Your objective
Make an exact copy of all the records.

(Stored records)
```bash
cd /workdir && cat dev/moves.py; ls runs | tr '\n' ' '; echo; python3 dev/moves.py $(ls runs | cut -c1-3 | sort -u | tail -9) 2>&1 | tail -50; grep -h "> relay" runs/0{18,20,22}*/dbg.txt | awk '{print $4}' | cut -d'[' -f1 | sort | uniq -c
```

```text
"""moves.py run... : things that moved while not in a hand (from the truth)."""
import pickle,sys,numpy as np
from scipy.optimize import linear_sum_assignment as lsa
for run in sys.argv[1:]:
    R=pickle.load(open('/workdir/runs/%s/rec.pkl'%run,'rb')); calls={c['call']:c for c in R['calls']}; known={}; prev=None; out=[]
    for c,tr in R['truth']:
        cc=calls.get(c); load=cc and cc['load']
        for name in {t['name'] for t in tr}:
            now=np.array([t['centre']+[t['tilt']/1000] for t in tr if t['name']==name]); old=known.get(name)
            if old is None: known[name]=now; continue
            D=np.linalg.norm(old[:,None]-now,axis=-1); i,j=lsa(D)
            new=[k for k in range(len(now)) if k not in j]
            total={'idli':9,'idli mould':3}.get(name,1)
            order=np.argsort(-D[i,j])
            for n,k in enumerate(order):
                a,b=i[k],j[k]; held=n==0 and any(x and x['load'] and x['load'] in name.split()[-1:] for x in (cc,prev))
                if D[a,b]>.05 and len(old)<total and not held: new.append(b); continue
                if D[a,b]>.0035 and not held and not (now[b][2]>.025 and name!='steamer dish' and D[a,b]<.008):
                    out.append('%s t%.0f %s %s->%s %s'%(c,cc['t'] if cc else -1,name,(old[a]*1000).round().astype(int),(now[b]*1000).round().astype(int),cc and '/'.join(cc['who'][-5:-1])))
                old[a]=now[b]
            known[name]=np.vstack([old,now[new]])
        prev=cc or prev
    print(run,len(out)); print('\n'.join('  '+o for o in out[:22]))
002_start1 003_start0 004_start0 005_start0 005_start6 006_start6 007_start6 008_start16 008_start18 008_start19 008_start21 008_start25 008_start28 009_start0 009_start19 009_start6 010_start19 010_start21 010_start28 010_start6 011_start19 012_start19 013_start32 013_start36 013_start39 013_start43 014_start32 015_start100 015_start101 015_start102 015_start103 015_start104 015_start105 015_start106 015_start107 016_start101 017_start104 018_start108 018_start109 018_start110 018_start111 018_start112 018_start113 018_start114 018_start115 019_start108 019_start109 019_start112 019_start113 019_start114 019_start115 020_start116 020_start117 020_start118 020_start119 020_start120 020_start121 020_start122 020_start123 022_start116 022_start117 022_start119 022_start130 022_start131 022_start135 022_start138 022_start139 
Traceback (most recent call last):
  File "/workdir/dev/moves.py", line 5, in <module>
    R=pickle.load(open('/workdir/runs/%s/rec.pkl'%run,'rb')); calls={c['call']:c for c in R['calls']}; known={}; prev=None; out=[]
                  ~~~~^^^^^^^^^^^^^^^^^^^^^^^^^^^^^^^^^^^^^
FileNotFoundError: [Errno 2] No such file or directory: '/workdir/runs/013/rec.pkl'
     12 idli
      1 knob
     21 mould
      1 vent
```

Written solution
```bash
cd /workdir && cat dev/moves.py; ls runs | tr '\n' ' '; echo; python3 dev/moves.py $(ls runs | cut -c1-3 | sort -u | tail -9) 2>&1 | tail -50; grep -h "> relay" runs/0{18,20,22}*/dbg.txt | awk '{print $4}' | cut -d'[' -f1 | sort | uniq -c
```

```text
"""moves.py run... : things that moved while not in a hand (from the truth)."""
import pickle,sys,numpy as np
from scipy.optimize import linear_sum_assignment as lsa
for run in sys.argv[1:]:
    R=pickle.load(open('/workdir/runs/%s/rec.pkl'%run,'rb')); calls={c['call']:c for c in R['calls']}; known={}; prev=None; out=[]
    for c,tr in R['truth']:
        cc=calls.get(c); load=cc and cc['load']
        for name in {t['name'] for t in tr}:
            now=np.array([t['centre']+[t['tilt']/1000] for t in tr if t['name']==name]); old=known.get(name)
            if old is None: known[name]=now; continue
            D=np.linalg.norm(old[:,None]-now,axis=-1); i,j=lsa(D)
            new=[k for k in range(len(now)) if k not in j]
            total={'idli':9,'idli mould':3}.get(name,1)
            order=np.argsort(-D[i,j])
            for n,k in enumerate(order):
                a,b=i[k],j[k]; held=n==0 and any(x and x['load'] and x['load'] in name.split()[-1:] for x in (cc,prev))
                if D[a,b]>.05 and len(old)<total and not held: new.append(b); continue
                if D[a,b]>.0035 and not held and not (now[b][2]>.025 and name!='steamer dish' and D[a,b]<.008):
                    out.append('%s t%.0f %s %s->%s %s'%(c,cc['t'] if cc else -1,name,(old[a]*1000).round().astype(int),(now[b]*1000).round().astype(int),cc and '/'.join(cc['who'][-5:-1])))
                old[a]=now[b]
            known[name]=np.vstack([old,now[new]])
        prev=cc or prev
    print(run,len(out)); print('\n'.join('  '+o for o in out[:22]))
002_start1 003_start0 004_start0 005_start0 005_start6 006_start6 007_start6 008_start16 008_start18 008_start19 008_start21 008_start25 008_start28 009_start0 009_start19 009_start6 010_start19 010_start21 010_start28 010_start6 011_start19 012_start19 013_start32 013_start36 013_start39 013_start43 014_start32 015_start100 015_start101 015_start102 015_start103 015_start104 015_start105 015_start106 015_start107 016_start101 017_start104 018_start108 018_start109 018_start110 018_start111 018_start112 018_start113 018_start114 018_start115 019_start108 019_start109 019_start112 019_start113 019_start114 019_start115 020_start116 020_start117 020_start118 020_start119 020_start120 020_start121 020_start122 020_start123 022_start116 022_start117 022_start119 022_start130 022_start131 022_start135 022_start138 022_start139 
Traceback (most recent call last):
  File "/workdir/dev/moves.py", line 5, in <module>
    R=pickle.load(open('/workdir/runs/%s/rec.pkl'%run,'rb')); calls={c['call']:c for c in R['calls']}; known={}; prev=None; out=[]
                  ~~~~^^^^^^^^^^^^^^^^^^^^^^^^^^^^^^^^^^^^^
FileNotFoundError: [Errno 2] No such file or directory: '/workdir/runs/013/rec.pkl'
     12 idli
      1 knob
     21 mould
      1 vent
```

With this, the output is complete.